For those fleeing war and conflict to Canada, opening a bank account and obtaining a credit card pose challenges

Jalal Nazari at Massey College in Toronto on August 16.Tijana Martin/The Globe and Mail

Zamir Saar arrived in Canada from Ukraine last November and needed to open a new bank account. But since he didn’t know how the banking system works and which bank offers the best credit products, he relied on YouTube videos and friends for advice when deciding what type of account or which bank to choose.

“I still can’t figure out how the banking system works here,” Saar said. “I asked my bank and some of my friends for a guide, because you need this information to make many decisions, including financing a house or a car.”

Mr. Saar is not alone.
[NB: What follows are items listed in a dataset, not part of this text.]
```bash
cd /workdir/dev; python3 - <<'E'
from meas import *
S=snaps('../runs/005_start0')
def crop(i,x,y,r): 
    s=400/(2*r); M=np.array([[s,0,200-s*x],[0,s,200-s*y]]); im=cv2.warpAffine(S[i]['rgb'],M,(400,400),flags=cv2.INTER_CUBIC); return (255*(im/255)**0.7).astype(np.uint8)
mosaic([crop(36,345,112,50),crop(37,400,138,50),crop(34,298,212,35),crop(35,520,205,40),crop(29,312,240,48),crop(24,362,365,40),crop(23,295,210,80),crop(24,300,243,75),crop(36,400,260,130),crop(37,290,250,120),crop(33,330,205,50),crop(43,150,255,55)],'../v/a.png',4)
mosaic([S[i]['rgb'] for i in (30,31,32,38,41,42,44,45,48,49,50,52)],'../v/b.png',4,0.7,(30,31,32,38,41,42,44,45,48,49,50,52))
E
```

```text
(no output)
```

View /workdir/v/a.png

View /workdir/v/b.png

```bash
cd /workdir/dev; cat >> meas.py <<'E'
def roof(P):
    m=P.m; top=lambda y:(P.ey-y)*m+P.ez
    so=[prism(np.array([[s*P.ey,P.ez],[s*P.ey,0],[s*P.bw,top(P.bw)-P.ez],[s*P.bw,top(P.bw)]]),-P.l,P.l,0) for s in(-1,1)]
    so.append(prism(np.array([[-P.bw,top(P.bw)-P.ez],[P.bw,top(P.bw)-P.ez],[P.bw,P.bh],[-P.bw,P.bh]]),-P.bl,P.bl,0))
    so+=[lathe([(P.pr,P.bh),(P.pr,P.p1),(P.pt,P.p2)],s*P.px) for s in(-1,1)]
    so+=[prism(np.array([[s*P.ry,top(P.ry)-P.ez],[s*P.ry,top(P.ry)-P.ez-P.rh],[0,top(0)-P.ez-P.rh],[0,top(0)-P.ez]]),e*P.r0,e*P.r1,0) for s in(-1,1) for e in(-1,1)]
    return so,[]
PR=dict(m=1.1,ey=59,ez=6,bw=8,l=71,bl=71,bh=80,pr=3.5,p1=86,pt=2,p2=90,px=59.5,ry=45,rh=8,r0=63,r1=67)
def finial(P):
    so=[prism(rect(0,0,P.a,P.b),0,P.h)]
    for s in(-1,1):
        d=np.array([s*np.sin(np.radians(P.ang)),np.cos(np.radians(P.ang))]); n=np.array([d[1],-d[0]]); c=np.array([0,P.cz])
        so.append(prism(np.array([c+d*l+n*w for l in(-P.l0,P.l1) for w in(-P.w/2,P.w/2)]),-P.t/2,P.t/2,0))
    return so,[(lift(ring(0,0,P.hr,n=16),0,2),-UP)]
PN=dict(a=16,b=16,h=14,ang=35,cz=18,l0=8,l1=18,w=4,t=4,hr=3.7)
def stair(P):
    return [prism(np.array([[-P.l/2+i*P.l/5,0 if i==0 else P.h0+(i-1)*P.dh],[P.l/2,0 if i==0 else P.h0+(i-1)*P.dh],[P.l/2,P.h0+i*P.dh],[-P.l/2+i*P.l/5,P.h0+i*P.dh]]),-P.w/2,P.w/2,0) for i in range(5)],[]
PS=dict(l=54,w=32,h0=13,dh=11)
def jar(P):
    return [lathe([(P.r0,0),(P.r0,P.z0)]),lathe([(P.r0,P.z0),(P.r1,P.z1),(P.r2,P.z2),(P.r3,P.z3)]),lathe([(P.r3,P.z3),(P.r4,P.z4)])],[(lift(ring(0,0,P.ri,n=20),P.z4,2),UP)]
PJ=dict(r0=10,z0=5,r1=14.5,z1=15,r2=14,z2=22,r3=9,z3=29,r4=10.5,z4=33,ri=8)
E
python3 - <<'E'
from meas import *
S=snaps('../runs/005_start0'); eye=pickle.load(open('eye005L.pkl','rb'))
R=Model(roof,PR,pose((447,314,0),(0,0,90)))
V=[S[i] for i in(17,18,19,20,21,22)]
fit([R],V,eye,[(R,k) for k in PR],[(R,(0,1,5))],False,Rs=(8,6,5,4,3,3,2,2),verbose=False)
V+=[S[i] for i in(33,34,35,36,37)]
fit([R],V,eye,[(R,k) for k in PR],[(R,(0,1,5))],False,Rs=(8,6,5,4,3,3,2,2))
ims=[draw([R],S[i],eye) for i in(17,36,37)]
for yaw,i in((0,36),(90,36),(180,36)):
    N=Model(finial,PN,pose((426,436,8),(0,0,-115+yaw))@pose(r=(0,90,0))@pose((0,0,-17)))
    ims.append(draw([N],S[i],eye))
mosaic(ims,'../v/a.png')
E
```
Newcomers to Canada often have difficulty navigating an unfamiliar banking system and understanding the myriad of product options, and may find themselves stuck when opening a new bank account, building up credit and meet the documentation requirements of a financial institution.

Following the end of provincial COVID-19 restrictions, Canada is experiencing an influx of immigrants, with refugees from Afghanistan and Ukraine, as well as international students and foreign workers, making up a significant portion of new arrivals.

A new survey from the Bank of Nova Scotia found that newcomers identified high rental costs, getting the right documents and IDs, buying a mobile phone and credit card credit and finding a job as common challenges they face soon after arriving in Canada.

“Moving to a new country is such a big challenge and getting settled financially can be one of the important things they can do so they can increase their chances of financial success,” said Tracy Gomes, senior vice president of the retail customer value at Scotiabank.

Ms Gomes said newcomers often lack adequate knowledge about the financial system and are vulnerable to financial fraud.

Enoch Omololu, founder of Savvy New Canadians, a personal finance website, said newcomers aren’t going to the right banks or asking the right questions about the best accounts.

“A good example is opening a credit card account that requires you to put down a deposit of $1,000 or more in order to have a secured credit card,” he said. “It can be a challenge because you can’t use the deposit for two years.”

Jalal Nazari, an Afghan refugee, said resettlement agency Polycultural Immigrant and Community Services helped him open a new bank account and provided credit card details when he arrived in the country.

A month after opening the account, Mr. Jalal decided to get a credit card. A customer representative from the bank provided him with financial information on the various options available and suggested that he upgrade to a student credit card, which offers more benefits.

Mr. Jalal noted that it would have been a difficult process as he had no idea which option or which bank was better.

Jalal Nazari is an Afghan refugee.Tijana Martin/The Globe and Mail

Mr. Omololu said that instead of choosing online banking, newcomers can start with traditional banks, as some of them offer personalized offers, including accounts with no monthly fees for one year. He said it would give them time to learn how the system works.

Ms Gomes said Scotiabank supports organizations and non-profits that help newcomers, providing them with the tools and resources to overcome the financial challenges they face and increase the opportunities they have. in education, employment and adaptation to a new environment and a new means of subsistence.

When Mr. Saar started looking for an apartment, landlords asked him to provide a credit history. Since he didn’t have a credit card, he was asked to pay a six-month deposit before he could find an apartment.

Scotiabank’s survey found that despite saving money to cover credit card expenses, required documentation and immigration status meant newcomers were often limited to entry-level cards with limits minimum credits that were insufficient for the initial expenses, especially for those arriving with a family.

The survey, which was based on in-depth interviews and focus group discussions, highlights newcomers’ need for financial literacy, knowledge of credit products and how to obtain credit, access to online banking, credit card options and fraud alertness early in life. in Canada.

Ms Gomes said her bank also provides advice to newcomers so they can protect themselves against fraud or phishing scams, explaining that fraudsters often disguise themselves or pretend to work for reputable organisations, banks or companies to steal personal information. commit a crime.

“There are certain details that their banks will never ask them to provide, such as sending an email with a clickable link to access their accounts or products,” Ms Gomes said. “We want them to know some of these things and this awareness helps them know that this is not common practice in the banking system and that they should avoid it.”

Two weeks ago Mr Saar finally got a credit card and admits he is still learning the credit system and how to make transfers from his debit account to his credit account.

“A friend of mine who lived here was able to explain some of these things to me,” he said. “Everyone needs this kind of support to help them settle in once they’ve moved to a new place.”